LE POINT, Elise Lépine, jeudi 8 septembre 2022


Sarah Jollien-Fardel, lauréate du prix du roman Fnac

Chaque année depuis 2002, le prix du roman Fnac est décerné par un jury composé de 400 adhérents et de 400 libraires de la Fnac, à un roman sélectionné parmi 250 titres de la rentrée littéraire. Après avoir élu Jean-Baptiste Del Amo (Le Fils de l’homme), Tiffany McDaniel (Betty) et Bérengère Cournut (De pierre et d’os) ces trois dernières années, le prix couronne une toute nouvelle voix de la littérature francophone, Sarah Jollien-Fardel, née dans le Valais Suisse, à l’image de la narratrice de Sa préférée, Jeanne.

« Je suis la fille de ce monstre, je suis la femme qui trompe, je suis la femme qui a frappé, je suis la femme sèche de l’intérieur, je suis la femme aux entrailles pourries, je suis la fille qui n’a sauvé ni sa mère ni sa sœur. » Ainsi résonne la voix de Jeanne, qui n’en finit pas de digérer son enfance ravagée et ne se pardonne rien de ce qu’elle est devenue. Des trois femmes vivant sous la coupe de son père, elle est la seule à s’en être sortie. Mais dans quel état ?

Survivre au monstre

« Faut l’imaginer, ça, tous les jours, la trouille, tous les jours. » Le roman s’ouvre sur ses premières années, scènes d’une cruauté indicible, coups pleuvant sur la mère, sur les deux filles, l’aîné, Emma, douce, belle et « sotte », qui subit aussi les viols du père, sur la plus petite, Jeanne, qui prévient un médecin de famille, lequel détourne les yeux. En coulisses, la mère emprisonnée dans sa vie de femme battue, sans échappatoire pour elle-même, manœuvre pour offrir des études à Jeanne, la curieuse, la vive, la prometteuse. Jeanne qui cherche à s’échapper, mais que tout ramène au berceau de ses souffrances, à commencer par le suicide de sa sœur, la « préférée » du père qui lui vouait un désir monstrueux, auquel elle n’a pas survécu.

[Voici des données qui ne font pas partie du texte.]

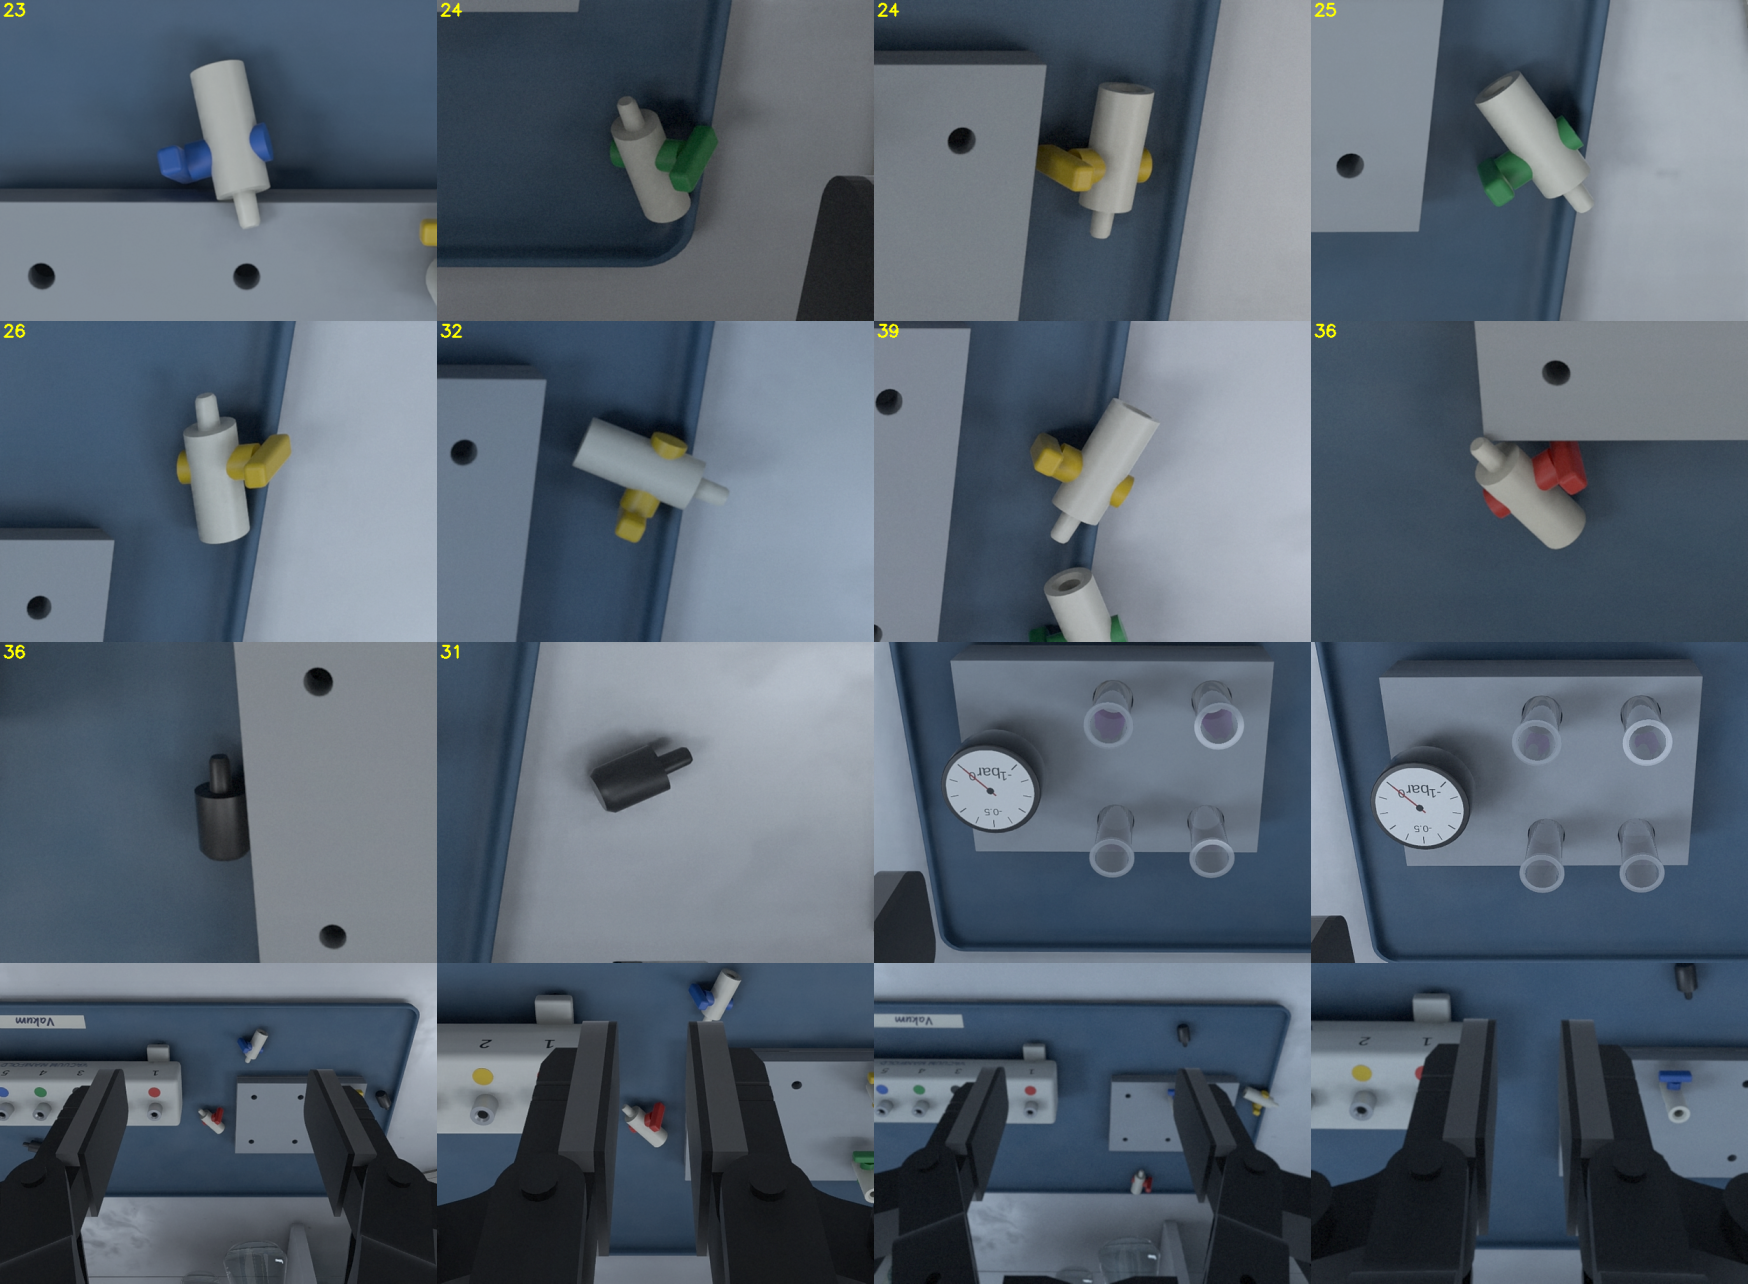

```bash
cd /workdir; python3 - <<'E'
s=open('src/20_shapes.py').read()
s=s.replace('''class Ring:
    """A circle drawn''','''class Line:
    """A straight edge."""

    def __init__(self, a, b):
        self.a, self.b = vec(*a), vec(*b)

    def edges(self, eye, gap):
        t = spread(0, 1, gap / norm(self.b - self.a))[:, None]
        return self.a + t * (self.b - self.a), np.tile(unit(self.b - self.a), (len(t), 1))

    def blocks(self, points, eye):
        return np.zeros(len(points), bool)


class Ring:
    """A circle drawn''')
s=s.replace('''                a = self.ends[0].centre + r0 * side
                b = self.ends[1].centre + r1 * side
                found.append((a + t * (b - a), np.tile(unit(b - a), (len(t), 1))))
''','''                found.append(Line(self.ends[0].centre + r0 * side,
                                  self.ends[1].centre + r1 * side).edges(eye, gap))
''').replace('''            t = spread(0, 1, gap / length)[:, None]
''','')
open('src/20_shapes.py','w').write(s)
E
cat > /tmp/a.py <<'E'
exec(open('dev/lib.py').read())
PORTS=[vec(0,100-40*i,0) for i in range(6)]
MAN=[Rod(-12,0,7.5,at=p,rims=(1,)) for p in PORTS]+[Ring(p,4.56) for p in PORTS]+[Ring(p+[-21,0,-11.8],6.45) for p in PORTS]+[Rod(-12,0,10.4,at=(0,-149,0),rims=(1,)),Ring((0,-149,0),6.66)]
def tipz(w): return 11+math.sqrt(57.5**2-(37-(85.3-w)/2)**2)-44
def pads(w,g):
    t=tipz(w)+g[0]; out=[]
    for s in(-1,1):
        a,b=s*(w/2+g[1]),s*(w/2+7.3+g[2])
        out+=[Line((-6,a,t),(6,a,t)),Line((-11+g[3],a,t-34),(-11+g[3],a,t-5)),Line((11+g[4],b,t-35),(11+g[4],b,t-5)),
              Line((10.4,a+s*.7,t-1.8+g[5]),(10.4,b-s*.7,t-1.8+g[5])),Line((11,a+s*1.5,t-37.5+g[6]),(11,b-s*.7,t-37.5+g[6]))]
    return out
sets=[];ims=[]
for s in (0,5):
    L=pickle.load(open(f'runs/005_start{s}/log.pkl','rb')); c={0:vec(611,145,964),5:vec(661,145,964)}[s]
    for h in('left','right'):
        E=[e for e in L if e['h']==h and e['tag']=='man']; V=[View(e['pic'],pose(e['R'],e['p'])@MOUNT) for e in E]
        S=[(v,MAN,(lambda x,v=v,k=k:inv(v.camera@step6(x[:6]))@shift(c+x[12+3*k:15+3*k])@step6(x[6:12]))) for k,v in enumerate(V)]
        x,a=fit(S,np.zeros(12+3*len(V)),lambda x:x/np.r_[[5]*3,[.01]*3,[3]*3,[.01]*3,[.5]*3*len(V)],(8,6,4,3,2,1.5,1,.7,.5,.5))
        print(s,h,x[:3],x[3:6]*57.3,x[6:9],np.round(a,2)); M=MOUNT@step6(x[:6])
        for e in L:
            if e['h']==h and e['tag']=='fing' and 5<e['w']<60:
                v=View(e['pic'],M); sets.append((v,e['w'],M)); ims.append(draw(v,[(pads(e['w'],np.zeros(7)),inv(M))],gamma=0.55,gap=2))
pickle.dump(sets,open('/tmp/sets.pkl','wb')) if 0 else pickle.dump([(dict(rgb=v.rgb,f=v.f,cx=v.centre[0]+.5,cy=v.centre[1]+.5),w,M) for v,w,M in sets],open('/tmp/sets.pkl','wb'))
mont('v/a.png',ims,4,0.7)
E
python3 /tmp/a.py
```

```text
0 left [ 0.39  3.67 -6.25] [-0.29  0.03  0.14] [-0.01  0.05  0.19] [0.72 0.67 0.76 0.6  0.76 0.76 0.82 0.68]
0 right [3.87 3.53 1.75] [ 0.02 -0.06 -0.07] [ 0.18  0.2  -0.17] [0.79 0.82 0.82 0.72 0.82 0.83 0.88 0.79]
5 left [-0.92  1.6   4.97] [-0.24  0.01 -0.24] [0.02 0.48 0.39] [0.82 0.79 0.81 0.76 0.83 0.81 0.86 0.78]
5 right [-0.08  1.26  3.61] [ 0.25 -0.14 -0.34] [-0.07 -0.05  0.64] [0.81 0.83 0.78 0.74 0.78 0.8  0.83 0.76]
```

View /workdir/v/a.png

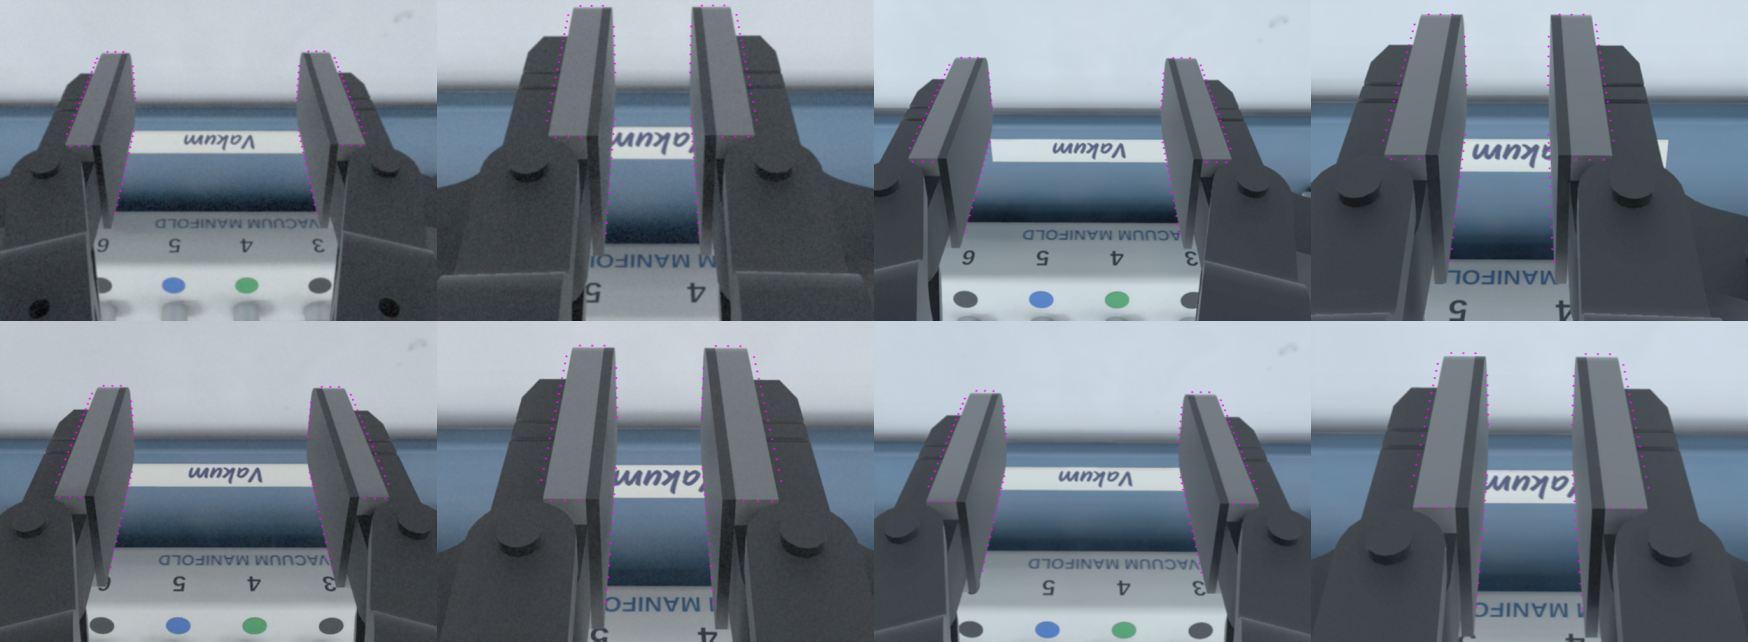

L’ascension de Jeanne est longue, le ticket vers la liberté prend la forme d’un internat, l’émerveillement de découvrir Lausanne, si loin du Valais rural d’origine, là où elle peut s’inventer elle-même : « Avec ma nouvelle allure, mes origines ne se devinaient plus. Personne ne pouvait imaginer que, devant la maison de mon enfance, s’entassaient des carcasses de voitures, que les gens disaient “la fille du vannier”, que la vinasse de mon père empestait la maison. » Devenue adulte, Jeanne installe silence et distance entre ses parents et elle. Une distance gorgée d’acide, que rien n’éponge, ni les femmes conquises, ni l’amour d’un homme infiniment désiré, ni les barrières sociales franchies, ni le triomphe d’une belle carrière.

Uppercuts

Écrit dans un style scandé, parfois presque slamé en longues phrases mélodiques aux uppercuts fréquents, Sa préférée raconte les forces paradoxales traversant la vie de sa narratrice, qui effectue une lente montée à la surface, tout en luttant contre le poids du passé qui la leste et la tire vers la vase. Sous la plume de Sarah Jollien-Fardel, le traumatisme s’écrit en maux : « Combien y en avait-il, de ces souvenirs qui me bouffaient de l’intérieur, qui montaient des entrailles sans crier gare, qui ne s’expurgeaient pas par mes reflux gastriques ou mes désespérantes nuits de veille ? » Il s’éparpille en germes, Jeanne vivant dans la hantise d’être l’héritière de la violence du monstre qui l’a élevée, traquant en elle-même les manifestations de rage, persuadée qu’elle possède l’instinct méchant du prédateur.

Sa préférée est un roman dur, un roman blessant, qui ne court pas après la rédemption, ne cherche pas la grâce du pardon. Mais de cette nuit noire où souffrent ensemble l’âme du personnage et celle du lecteur, Sarah Jollien-Fardel tire un éclat de lumière. Pas un miracle ni une épiphanie. Mais la vérité d’une femme qui plonge ses racines dans la terre qui l’a vue naître et qu’elle raconte si bien, sans plus chercher l’arrachement. Une terre de douleur et de renouveau.